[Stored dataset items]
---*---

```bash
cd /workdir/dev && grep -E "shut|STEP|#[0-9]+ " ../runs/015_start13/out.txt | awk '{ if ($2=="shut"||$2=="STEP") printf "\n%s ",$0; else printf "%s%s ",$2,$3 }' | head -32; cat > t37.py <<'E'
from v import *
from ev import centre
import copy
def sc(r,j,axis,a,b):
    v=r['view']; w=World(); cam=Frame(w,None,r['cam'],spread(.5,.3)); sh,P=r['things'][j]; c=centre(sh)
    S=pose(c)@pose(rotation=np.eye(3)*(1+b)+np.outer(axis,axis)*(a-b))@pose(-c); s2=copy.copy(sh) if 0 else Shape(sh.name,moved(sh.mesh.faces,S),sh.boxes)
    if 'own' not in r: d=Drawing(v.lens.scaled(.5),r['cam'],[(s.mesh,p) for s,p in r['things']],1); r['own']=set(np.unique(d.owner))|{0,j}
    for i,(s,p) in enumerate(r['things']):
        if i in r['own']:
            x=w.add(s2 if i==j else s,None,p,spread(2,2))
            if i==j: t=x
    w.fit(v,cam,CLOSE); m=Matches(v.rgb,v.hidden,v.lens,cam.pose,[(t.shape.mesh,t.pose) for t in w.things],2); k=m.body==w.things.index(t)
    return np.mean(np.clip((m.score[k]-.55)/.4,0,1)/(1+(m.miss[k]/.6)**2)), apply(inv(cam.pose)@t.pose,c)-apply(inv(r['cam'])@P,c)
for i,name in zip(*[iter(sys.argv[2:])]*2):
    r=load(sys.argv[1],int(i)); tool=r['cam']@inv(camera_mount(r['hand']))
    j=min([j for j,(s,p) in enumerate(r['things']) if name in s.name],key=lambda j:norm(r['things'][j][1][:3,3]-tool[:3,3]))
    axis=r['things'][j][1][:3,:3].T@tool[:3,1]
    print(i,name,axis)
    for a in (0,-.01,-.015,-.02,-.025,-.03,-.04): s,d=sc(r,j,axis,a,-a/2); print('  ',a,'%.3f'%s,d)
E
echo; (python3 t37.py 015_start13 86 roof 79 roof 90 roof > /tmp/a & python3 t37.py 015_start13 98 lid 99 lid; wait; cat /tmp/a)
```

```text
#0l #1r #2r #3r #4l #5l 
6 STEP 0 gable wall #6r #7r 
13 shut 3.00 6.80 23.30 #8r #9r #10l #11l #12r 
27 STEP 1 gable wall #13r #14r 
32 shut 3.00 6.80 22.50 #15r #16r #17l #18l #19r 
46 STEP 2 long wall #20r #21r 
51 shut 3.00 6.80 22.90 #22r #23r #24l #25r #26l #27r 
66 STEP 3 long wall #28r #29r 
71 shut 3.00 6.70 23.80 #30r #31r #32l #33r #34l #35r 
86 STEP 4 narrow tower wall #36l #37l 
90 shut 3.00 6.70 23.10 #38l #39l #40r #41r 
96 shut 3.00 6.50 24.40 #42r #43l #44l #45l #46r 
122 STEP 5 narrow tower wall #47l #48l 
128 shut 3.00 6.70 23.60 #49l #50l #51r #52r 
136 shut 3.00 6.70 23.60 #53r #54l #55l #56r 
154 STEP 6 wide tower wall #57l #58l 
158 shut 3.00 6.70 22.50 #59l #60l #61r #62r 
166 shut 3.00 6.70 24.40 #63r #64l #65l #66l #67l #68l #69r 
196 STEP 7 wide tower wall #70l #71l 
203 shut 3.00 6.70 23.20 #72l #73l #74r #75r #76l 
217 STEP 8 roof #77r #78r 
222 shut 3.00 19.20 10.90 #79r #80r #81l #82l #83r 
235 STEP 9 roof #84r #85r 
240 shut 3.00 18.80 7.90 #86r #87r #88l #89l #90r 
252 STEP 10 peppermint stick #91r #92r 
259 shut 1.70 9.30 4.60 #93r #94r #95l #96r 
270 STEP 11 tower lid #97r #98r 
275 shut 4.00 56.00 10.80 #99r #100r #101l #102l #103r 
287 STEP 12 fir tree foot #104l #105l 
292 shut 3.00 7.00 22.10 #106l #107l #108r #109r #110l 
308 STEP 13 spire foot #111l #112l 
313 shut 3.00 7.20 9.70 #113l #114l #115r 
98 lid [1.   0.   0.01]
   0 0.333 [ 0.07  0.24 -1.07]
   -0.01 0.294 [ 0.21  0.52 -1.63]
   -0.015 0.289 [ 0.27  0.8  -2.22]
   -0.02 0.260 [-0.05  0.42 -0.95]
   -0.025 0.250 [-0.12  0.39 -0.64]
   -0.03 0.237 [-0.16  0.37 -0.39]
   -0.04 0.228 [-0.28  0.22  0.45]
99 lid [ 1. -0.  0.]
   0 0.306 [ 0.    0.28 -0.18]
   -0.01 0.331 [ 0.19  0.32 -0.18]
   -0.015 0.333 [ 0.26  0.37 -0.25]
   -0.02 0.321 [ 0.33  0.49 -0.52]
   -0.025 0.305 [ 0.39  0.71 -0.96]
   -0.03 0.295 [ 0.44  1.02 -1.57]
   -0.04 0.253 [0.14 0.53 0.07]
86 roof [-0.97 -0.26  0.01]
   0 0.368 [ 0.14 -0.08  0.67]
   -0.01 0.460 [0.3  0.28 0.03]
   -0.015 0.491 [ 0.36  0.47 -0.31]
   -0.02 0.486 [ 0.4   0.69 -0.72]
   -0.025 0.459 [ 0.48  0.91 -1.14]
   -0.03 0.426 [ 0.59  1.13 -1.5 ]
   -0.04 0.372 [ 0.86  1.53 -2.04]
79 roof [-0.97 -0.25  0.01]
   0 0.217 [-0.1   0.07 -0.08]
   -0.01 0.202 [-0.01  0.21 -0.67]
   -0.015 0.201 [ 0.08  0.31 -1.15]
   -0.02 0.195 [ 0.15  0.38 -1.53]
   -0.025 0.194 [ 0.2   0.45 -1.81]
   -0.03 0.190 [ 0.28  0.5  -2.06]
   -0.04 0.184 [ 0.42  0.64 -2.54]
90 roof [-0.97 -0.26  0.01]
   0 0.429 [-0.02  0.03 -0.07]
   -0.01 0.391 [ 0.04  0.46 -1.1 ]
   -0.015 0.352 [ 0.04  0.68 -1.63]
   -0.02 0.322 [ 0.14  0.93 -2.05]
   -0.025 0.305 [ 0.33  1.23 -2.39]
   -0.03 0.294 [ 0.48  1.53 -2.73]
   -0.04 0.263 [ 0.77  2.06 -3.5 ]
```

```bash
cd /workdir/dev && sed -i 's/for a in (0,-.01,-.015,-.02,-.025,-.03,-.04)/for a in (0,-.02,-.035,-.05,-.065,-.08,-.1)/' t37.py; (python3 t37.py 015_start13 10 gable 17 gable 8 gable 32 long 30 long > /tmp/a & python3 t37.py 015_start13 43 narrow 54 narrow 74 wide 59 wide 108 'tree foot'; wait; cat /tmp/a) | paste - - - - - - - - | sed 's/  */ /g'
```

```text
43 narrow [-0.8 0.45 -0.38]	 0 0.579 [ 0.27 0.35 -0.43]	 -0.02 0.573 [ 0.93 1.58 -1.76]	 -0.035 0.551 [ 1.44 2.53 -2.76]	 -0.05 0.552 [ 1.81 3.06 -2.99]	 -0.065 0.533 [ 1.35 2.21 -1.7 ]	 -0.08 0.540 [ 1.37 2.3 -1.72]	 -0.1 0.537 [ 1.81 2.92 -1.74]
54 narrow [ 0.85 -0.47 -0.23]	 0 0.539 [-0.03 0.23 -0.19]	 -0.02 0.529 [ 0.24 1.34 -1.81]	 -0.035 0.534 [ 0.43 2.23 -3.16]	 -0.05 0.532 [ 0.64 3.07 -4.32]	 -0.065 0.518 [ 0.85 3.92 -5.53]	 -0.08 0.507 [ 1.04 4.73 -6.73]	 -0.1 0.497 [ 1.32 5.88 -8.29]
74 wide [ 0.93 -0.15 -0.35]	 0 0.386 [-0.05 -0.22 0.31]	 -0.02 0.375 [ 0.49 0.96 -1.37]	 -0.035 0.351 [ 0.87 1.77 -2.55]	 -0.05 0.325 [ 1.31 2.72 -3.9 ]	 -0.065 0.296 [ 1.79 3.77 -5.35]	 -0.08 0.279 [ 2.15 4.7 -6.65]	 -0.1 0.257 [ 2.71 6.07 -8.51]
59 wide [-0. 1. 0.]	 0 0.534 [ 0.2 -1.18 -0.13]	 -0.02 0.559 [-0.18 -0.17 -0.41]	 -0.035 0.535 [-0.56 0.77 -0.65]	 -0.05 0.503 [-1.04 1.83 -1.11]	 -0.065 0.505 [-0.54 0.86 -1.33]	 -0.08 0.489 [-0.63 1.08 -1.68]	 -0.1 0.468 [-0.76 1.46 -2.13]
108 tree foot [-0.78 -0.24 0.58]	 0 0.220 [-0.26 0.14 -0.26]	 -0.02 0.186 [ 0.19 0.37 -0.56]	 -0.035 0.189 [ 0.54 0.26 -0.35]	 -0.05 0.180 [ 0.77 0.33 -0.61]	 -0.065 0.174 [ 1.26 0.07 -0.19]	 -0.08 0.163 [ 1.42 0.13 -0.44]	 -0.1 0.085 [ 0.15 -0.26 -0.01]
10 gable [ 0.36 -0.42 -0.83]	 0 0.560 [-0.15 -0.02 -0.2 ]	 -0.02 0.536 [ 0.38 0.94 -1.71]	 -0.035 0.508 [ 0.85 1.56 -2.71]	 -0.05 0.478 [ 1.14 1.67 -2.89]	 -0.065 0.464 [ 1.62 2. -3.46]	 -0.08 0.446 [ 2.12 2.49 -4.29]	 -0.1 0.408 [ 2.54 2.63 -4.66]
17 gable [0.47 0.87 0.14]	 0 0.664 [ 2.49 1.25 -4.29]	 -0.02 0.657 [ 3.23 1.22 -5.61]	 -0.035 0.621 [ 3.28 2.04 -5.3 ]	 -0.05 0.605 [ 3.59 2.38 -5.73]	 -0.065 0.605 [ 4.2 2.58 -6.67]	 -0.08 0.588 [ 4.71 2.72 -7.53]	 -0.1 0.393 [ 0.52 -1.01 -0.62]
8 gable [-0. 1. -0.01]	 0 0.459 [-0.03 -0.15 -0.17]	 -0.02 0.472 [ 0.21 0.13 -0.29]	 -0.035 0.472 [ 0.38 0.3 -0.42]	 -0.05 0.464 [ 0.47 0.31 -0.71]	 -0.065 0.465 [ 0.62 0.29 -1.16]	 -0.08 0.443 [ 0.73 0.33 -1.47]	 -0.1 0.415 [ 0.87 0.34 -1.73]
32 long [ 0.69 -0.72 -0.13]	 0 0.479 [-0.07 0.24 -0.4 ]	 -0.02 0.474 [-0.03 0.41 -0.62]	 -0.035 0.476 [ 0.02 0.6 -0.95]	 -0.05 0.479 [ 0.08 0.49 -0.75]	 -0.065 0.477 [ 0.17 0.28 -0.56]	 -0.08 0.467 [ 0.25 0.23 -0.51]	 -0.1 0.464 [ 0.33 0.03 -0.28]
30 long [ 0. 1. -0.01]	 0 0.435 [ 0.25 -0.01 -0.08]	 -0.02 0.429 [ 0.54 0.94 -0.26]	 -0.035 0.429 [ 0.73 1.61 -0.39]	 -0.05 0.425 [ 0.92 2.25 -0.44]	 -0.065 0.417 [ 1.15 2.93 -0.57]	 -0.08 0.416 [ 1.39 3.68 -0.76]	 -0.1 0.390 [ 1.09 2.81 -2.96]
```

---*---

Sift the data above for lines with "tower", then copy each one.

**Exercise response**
86 STEP 4 narrow tower wall #36l #37l 
122 STEP 5 narrow tower wall #47l #48l 
154 STEP 6 wide tower wall #57l #58l 
196 STEP 7 wide tower wall #70l #71l 
270 STEP 11 tower lid #97r #98r 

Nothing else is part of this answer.